577députés 17ᵉ législature

Question écrite n° 14587 Réponse publiée Source officielle ↗

Entretien des infrastructures routières et prévention des accidents

Auteur : Michèle Martinez — Rassemblement National (Pyrénées-Orientales · 4ᵉ circ.)
Ministère interrogé : Ministère des transports
Ministère attributaire : Ministère des transports
Rubrique : sécurité routière
Date de la question : 2026-04-21
Date de la réponse : 2026-06-09 (49 jours)

Texte de la question

Mme Michèle Martinez alerte M. le ministre des transports sur la dégradation préoccupante de l'état du réseau routier français et ses conséquences en matière de sécurité. Dans les Pyrénées-Orientales, des membres de la Fédération française des motards en colère ont récemment mené une action symbolique afin d'alerter sur les dangers liés au mauvais entretien des chaussées. Cette mobilisation illustre une réalité largement partagée sur l'ensemble du territoire. Selon un rapport publié en 2023 par l'Observatoire national de la route, près d'une route nationale sur cinq et une route départementale sur dix seraient aujourd'hui en mauvais état. Par ailleurs, une étude du Cerema (2021) indique que la dégradation des infrastructures routières serait directement impliquée dans environ 2 % des accidents mortels. Ces défauts de voirie, nids de poule, ornières et affaissements représentent un danger accru pour les usagers les plus vulnérables, notamment les conducteurs de deux-roues motorisés. Comme le soulignent plusieurs témoignages, un simple défaut de chaussée peut provoquer une perte de contrôle, en particulier chez les jeunes conducteurs. À l'approche de la Journée nationale du 16 mai en hommage aux victimes de la route, cette situation appelle une vigilance renforcée et des réponses concrètes.

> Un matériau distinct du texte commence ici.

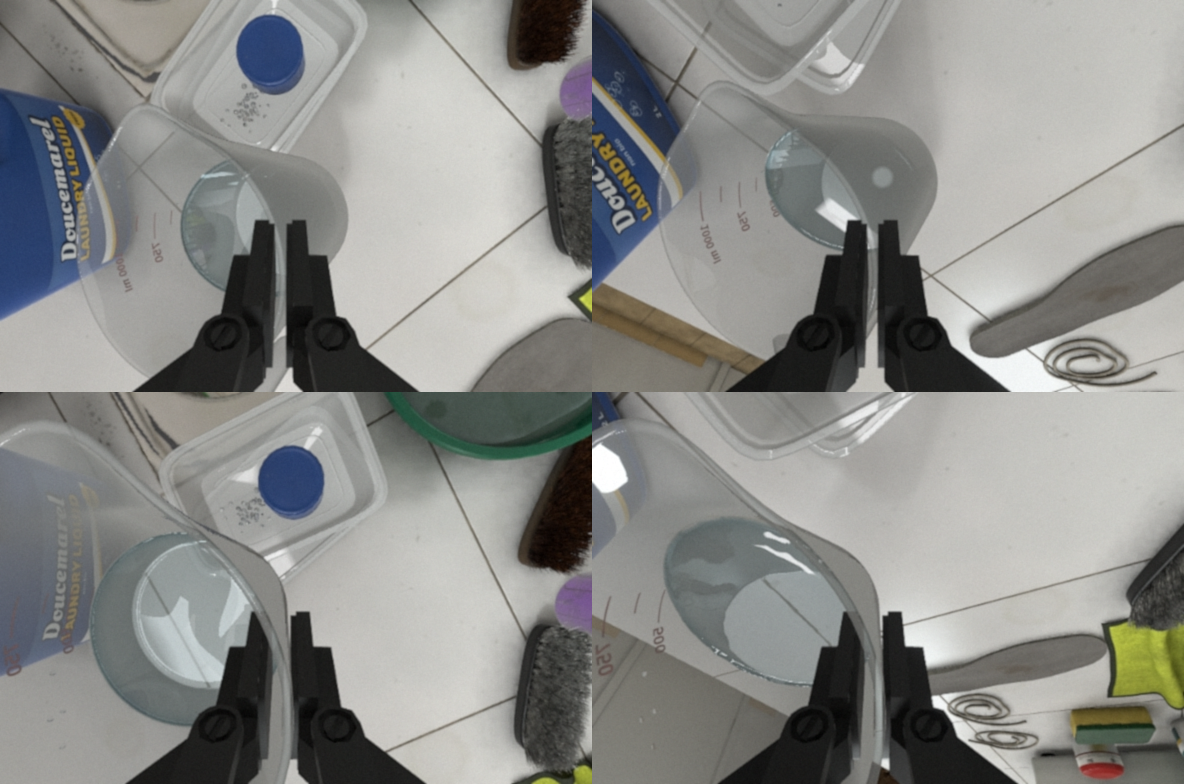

Dans ce contexte, elle lui demande si un plan national d'évaluation et de traitement des dégradations les plus dangereuses est envisagé et comment le Gouvernement entend mieux intégrer l'état des infrastructures dans les politiques de prévention de la sécurité routière.

Réponse ministérielle

Les infrastructures sont partie intégrante des politiques de sécurité routière. A ce titre, l'Etat met à jour régulièrement la réglementation nationale sur les équipements de la route, qui impose des exigences sur les dispositifs de retenue, les panneaux, les marquages, les feux de circulation… Le dispositif est complété par des guides méthodologiques du Cerema : traitement des obstacles latéraux, des fortes pentes, lutte contre les prises à contre-sens, prise en compte des deux-roues motorisées, paysage et lisibilité de la route… S'agissant des routes nationales gérées par l'Etat, les directions interdépartementales des routes assurent chaque année l'entretien courant des routes et notamment le comblement des nids de poule après l'hiver et le renouvellement des chaussées présentant des problèmes d'adhérence. La viabilité des routes est leur mission principale. Depuis 2018, la priorité est donnée à l'entretien et à la régénération des infrastructures existantes du réseau routier national non concédé et les budgets qui y sont consacrés ont été sensiblement augmentés ces dernières années, passant de 674 M€ en 2017 à 1 065 M€ en 2025, soit une hausse de 58 % en euros courants. De plus, la politique d'entretien des chaussées du réseau routier national a été optimisée pour réduire la vulnérabilité des chaussées face aux aléas climatiques. Malgré ces évolutions, le budget reste insuffisant au regard des besoins et l'état des chaussées continue de se dégrader. Le projet de loi cadre relatif au développement des transports vise notamment, à son article 1, à affirmer la priorité à donner à la régénération et à la modernisation des réseaux de transport et prévoit une loi de programmation pluriannuelle afin de prévoir les dotations budgétaires nécessaires dans les 10 prochaines années notamment pour atteindre un meilleur état du réseau routier national non concédé. S'agissant des routes départementales gérées par les départements, le pourcentage du réseau en bon état a progressé ces dernières années grâce à leurs efforts. Selon l'observatoire national de la route, il est passé de 57,1% à 62,8% au cours des cinq dernières années. Dans le même temps, le pourcentage de routes en mauvais état est resté stable, ce qui montre que la dégradation naturelle a été compensée par les travaux d'entretien. Dans tous les cas, si l'entretien des chaussées contribue à la sécurité des usagers sur la route, le conducteur doit toujours rester attentif et maître de son véhicule.